Tim Harford at WIRED2012
There was a journalist’s strike at the BBC yesterday, resulting in some programme changes. In particular, on the morning radio, in place of the customary news and interviews, there were a number of really inspiring audio documentaries.
One that really caught my attention was a talk by Tim Harford. The content was similar to a talk he gave at Wired2012 (see video above). His theme was success in innovation and two key types: giant steps and marginal improvements. In fact, this general topic was the original motivation for the title of my blog: Steps & Leaps!
Most innovations are marginal improvements that produce clear-cut short-term gains. They can be easily understood as they build on what’s already there; they refine the landscape. Giant leaps take you to places you don’t even recognise as the landscape has completely changed. Both types are obviously important for progress but for different reasons (and timescales).
Marginal Gains: He illustrates this via the winning ability of the UK cycling team in the 2012 Olympics – they even had a ‘Head of Marginal Gains’, Matt Parker:
A sports scientist who now runs a team of 15 Marginal Gains specialists, ranging from experts in biomechanics to nutrition to physiotherapy, so far 28 major projects have been completed in the last two and a half years. Some, like the work they will do on bikes and kit, last up to four years – a full Olympic cycle, whilst others, like athlete development, stretch out of sight of London, time-wise.

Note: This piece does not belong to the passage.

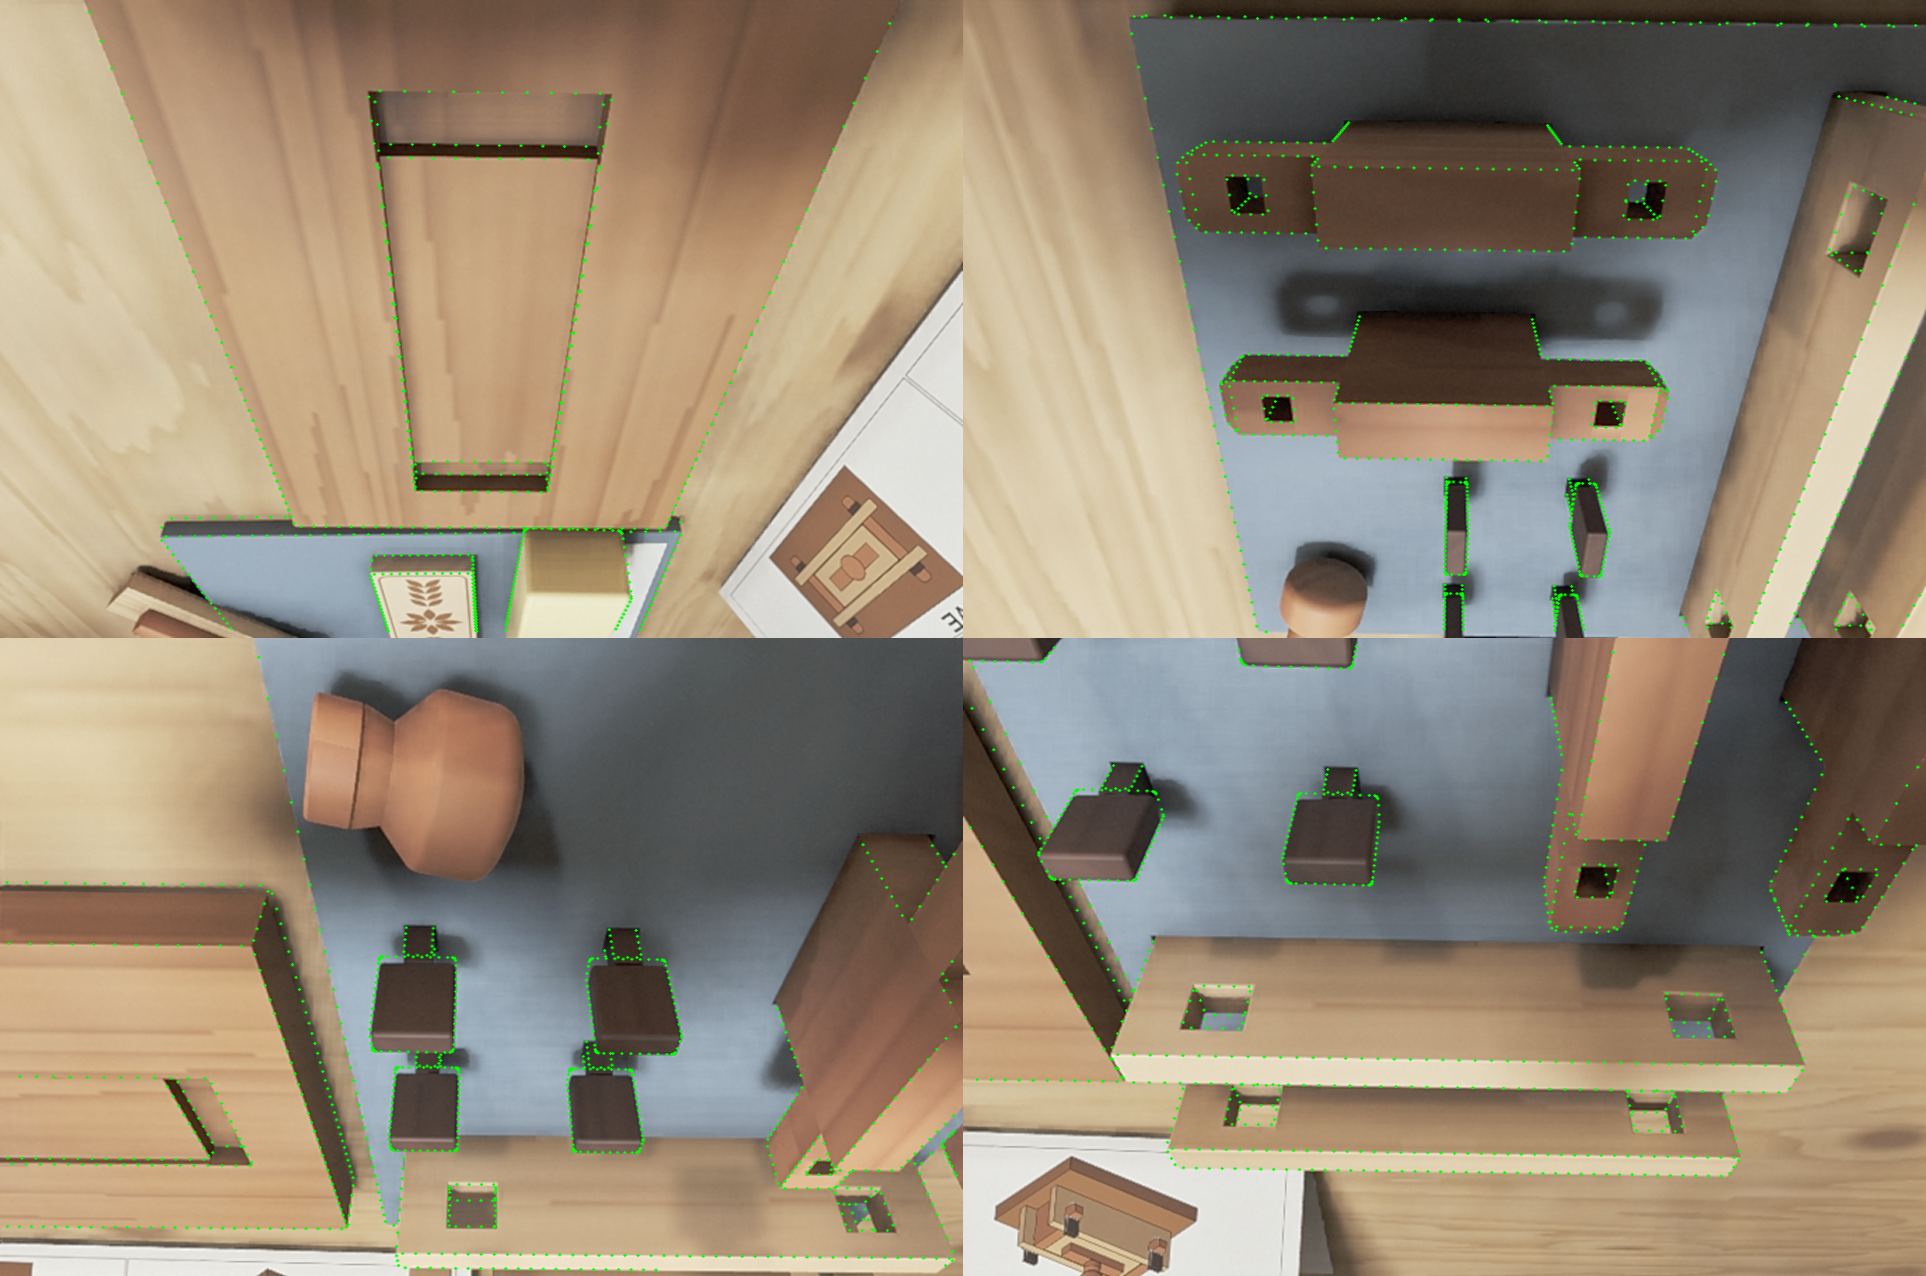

Not too long ago, the notion that scientists could manipulate genes to create animal models of human disease seemed virtually impossible, even to many researchers. Dogged research by Mario Capecchi and others made it a reality. Capecchi is credited with developing a powerful technology known as gene targeting. This technology has allowed scientists to engineer mice with conditions such as cancer, heart disease, Alzheimer’s disease, cystic fibrosis, and high blood pressure—a feat that has revolutionized the study of human disease.
Bearing both in mind, Radford then asks the interesting question as to how you can ‘organise for innovation’. In particular, how can you stimulate giant leaps but in a way that doesn’t require exceptional individuals to buck the system (as with Capecchi)?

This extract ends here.